Foto: picture-alliance/dpa
Construções pré-fabricadas da RDA em Zanzibar
Ainda hoje, é possível ver prédios, construídos a partir de elementos pré-fabricados, em Zanzibar, com os quais a Alemanha Oriental apoiou a Tanzânia socialista criada em 1964 sob o Presidente Julius Nyerere. Os materiais chegaram de navio e tiveram apenas de ser montados. "Michenzani" é o nome do projeto com mais de 1,5 km de comprimento.
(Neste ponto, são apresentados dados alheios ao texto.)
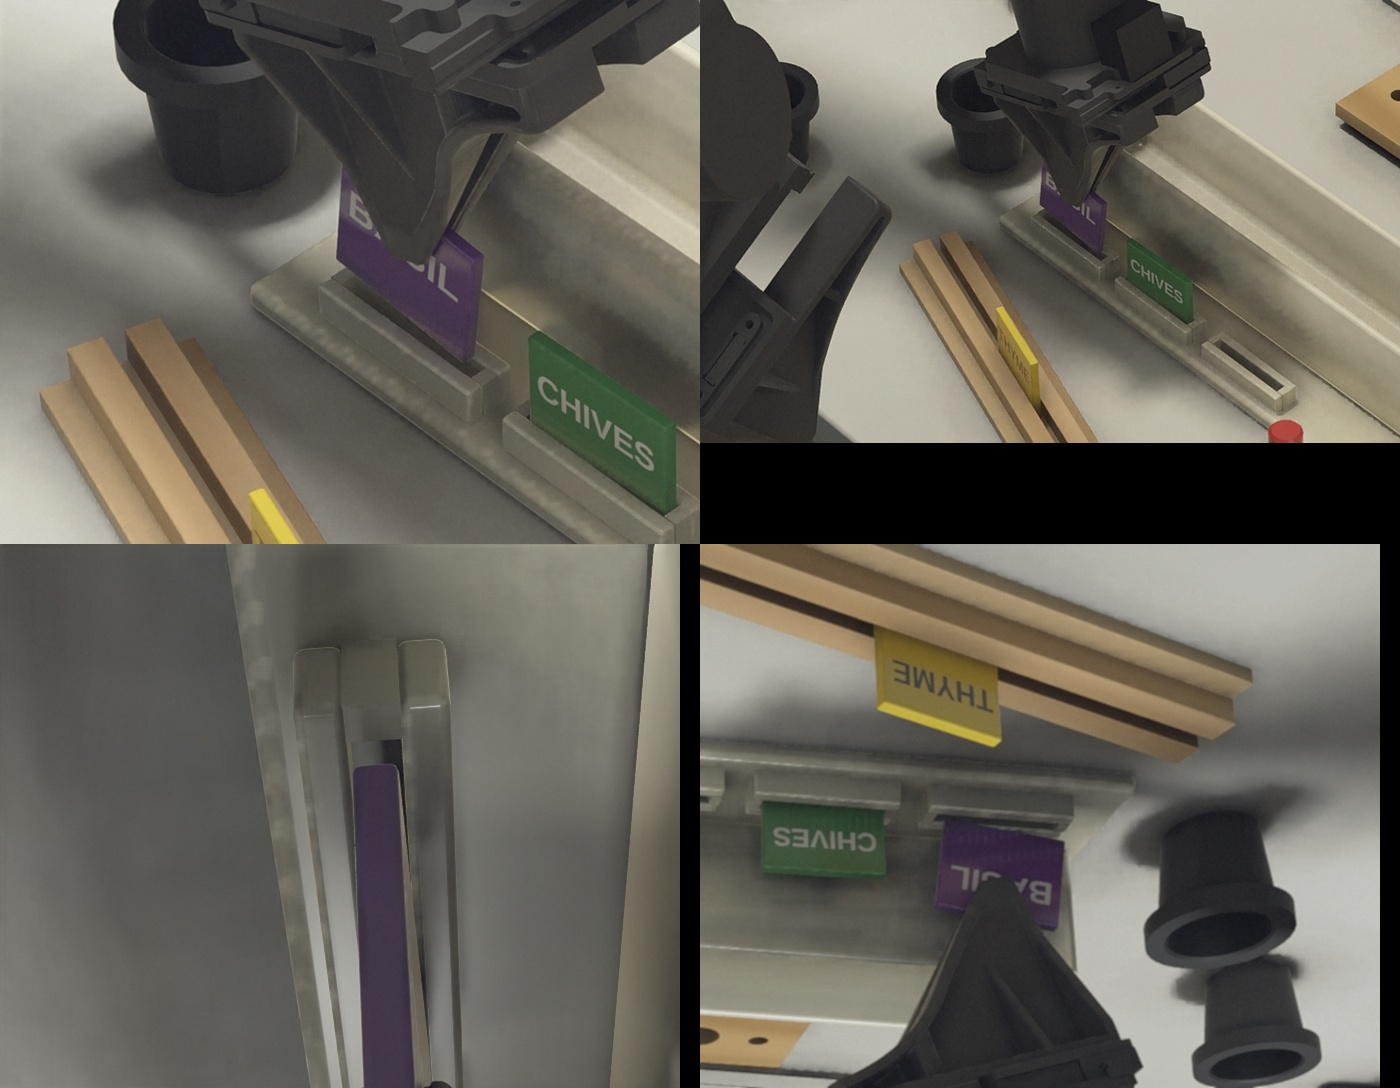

Foto: cc-by-sa/Sigrun Lingel
RDA - Nostalgia em Maputo
Cerca de 15 mil moçambicanos trabalharam na Alemanha Oriental no final dos anos 80. A maioria voltou ao seu país de origem após a reunificação da Alemanha, a 3 de Outubro de 1990. Em casa, são chamados de "Madgermanes", uma palavra derivada de "Made in Germany". Até aos dias de hoje, eles reúnem-se com frequência no Jardim 28 de Maio, em Maputo, para reivindicar os seus direitos.